Data Engineering on Google Cloud
Delivered OnlineFlexible Dates
Price on Enquiry

Data Science: Data Analyst Mini Bundle

By Compete High

The Data Science: Data Analyst Mini Bundle is made for those who prefer evidence over guesswork. With key topics including Data Analysis, SQL, Python, Project Management, and MS Excel, this collection gives you a balanced mix of logic, organisation, and data literacy—all without trying to teach you twenty things at once. Whether you're managing a project or wrangling a CSV file, this course bundle is your sensible step toward making decisions based on something more reliable than a hunch. It’s suitable for career starters, team members, or those just trying to figure out what on earth a pivot table actually does. Learning Outcomes: Understand how to analyse and interpret structured data sets. Use SQL for database queries and data manipulation tasks. Write Python code to simplify and clean large datasets. Work efficiently with Excel for data calculation and graphs. Apply data knowledge in structured project workflows. Improve confidence in working with numbers and logic. Who Is This Course For: Aspiring analysts looking for a strong entry-level foundation. Team members working with spreadsheets and basic datasets. Managers wanting to understand what the analysts are saying. Graduates targeting data-related office positions. Freelancers exploring tech-focused client projects. Job seekers needing stronger data confidence and skill sets. People who enjoy patterns, statistics, or tidy spreadsheets. Anyone who’s been told to “check the numbers” again. Career Path: Junior Data Analyst – £30,000/year Python Programmer – £40,000/year SQL Data Developer – £42,000/year Project Analyst – £35,000/year Excel Data Specialist – £32,000/year Data Administrator – £34,000/year

Data Science: Data Analyst Mini Bundle
Delivered Online On Demand11 hours
£19.99

Energy Manager Training Mini Bundle

By Compete High

Power up your career with the Energy Manager Training Mini Bundle, tailored for those ready to lead in energy management and sustainability.
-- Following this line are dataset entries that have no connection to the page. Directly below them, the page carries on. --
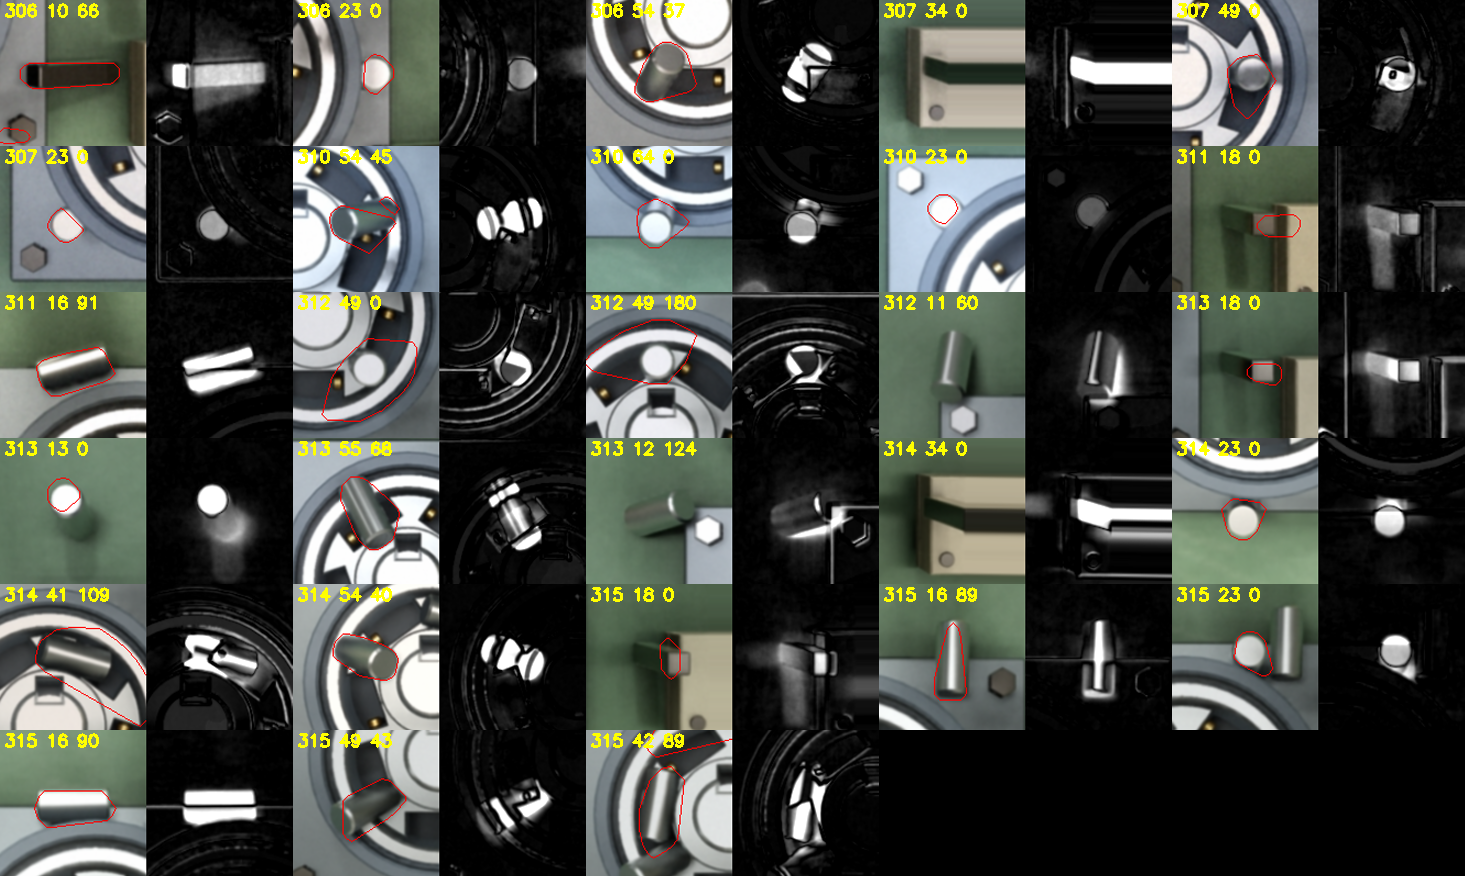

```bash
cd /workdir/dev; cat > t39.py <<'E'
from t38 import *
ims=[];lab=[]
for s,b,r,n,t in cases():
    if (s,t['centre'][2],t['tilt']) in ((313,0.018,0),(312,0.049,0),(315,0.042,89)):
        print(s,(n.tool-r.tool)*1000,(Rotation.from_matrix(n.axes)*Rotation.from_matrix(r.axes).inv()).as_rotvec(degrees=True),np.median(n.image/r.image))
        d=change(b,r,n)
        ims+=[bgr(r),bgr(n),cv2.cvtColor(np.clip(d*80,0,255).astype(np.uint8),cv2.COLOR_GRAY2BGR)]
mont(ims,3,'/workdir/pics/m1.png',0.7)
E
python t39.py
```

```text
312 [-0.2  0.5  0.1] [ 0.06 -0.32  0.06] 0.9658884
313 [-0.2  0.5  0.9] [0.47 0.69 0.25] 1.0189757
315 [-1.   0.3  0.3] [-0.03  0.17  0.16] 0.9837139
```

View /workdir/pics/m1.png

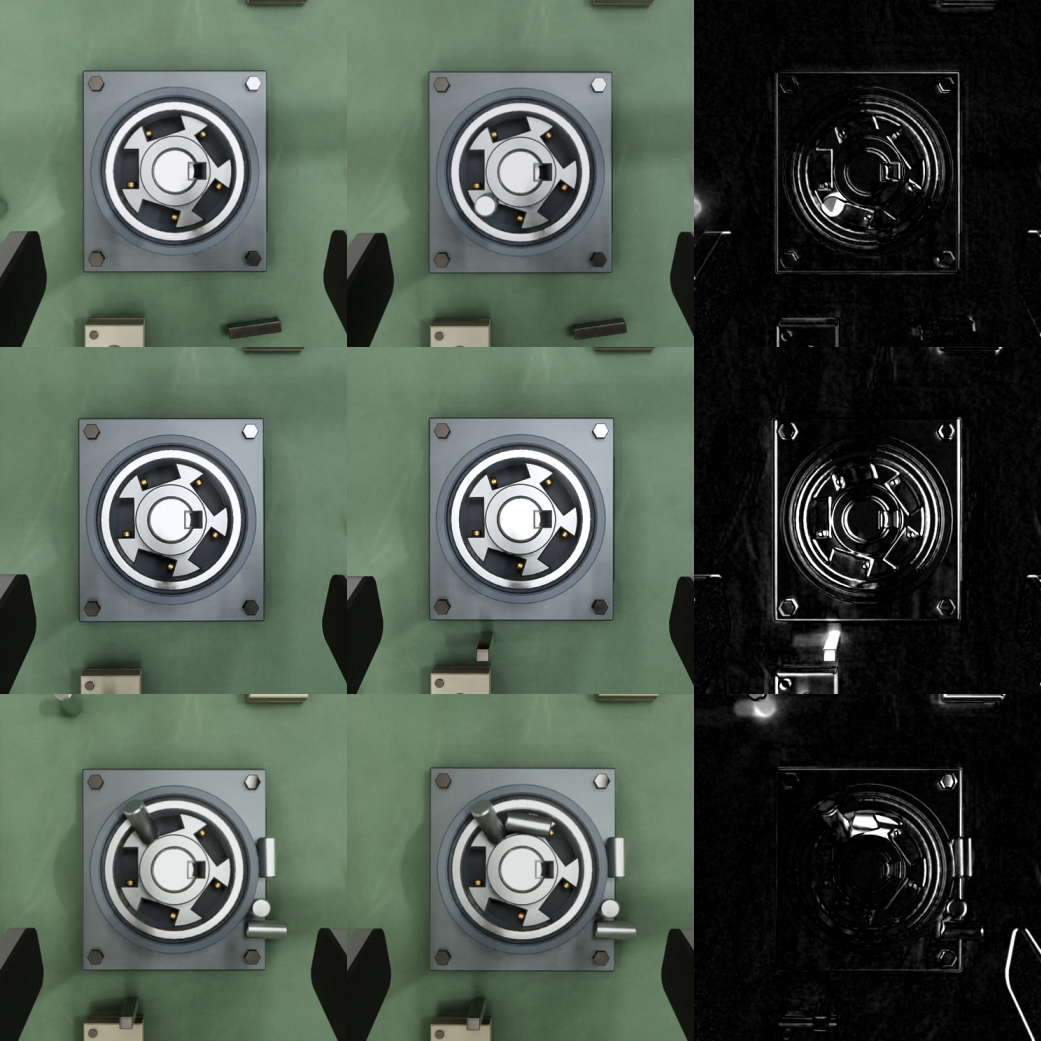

Featuring Greenhouse, Gas Engineering, HVAC Technician, Mathematics, and RIDDOR, this bundle positions you perfectly for roles in construction, facility management, and environmental consulting. Companies actively seek professionals who combine technical expertise with safety knowledge like RIDDOR, alongside analytical skills grounded in Mathematics. This bundle helps you become a vital asset in energy and environmental industries. Description The Energy Manager Training Mini Bundle equips you with the interdisciplinary skills needed for modern energy roles. Mastering Gas Engineering and HVAC Technician competencies is crucial in managing building systems efficiently, while understanding Greenhouse dynamics ties directly to sustainability goals. With Mathematics skills underpinning problem-solving and data analysis, and RIDDOR knowledge ensuring safety compliance, you’re ready to meet employer demands head-on. From managing energy consumption in commercial buildings to advising on greenhouse impact, this bundle opens doors in multiple industries focused on efficiency and regulation compliance. Fast-track your career with skills that employers urgently require. FAQ What careers suit this bundle? Energy manager, HVAC technician, gas engineer, sustainability analyst, safety compliance officer. Is RIDDOR important here? Yes, it's essential for workplace safety and legal compliance in energy sectors. Do I need advanced math for this? Basic to intermediate Mathematics is necessary and covered to support technical roles. Is this bundle relevant for green building? Absolutely, Greenhouse knowledge aligns with environmental impact reduction initiatives. Can this bundle help with certification or licensing? Yes, especially for Gas Engineering and HVAC-related qualifications. How competitive is this field? Demand for trained energy professionals is high and growing rapidly.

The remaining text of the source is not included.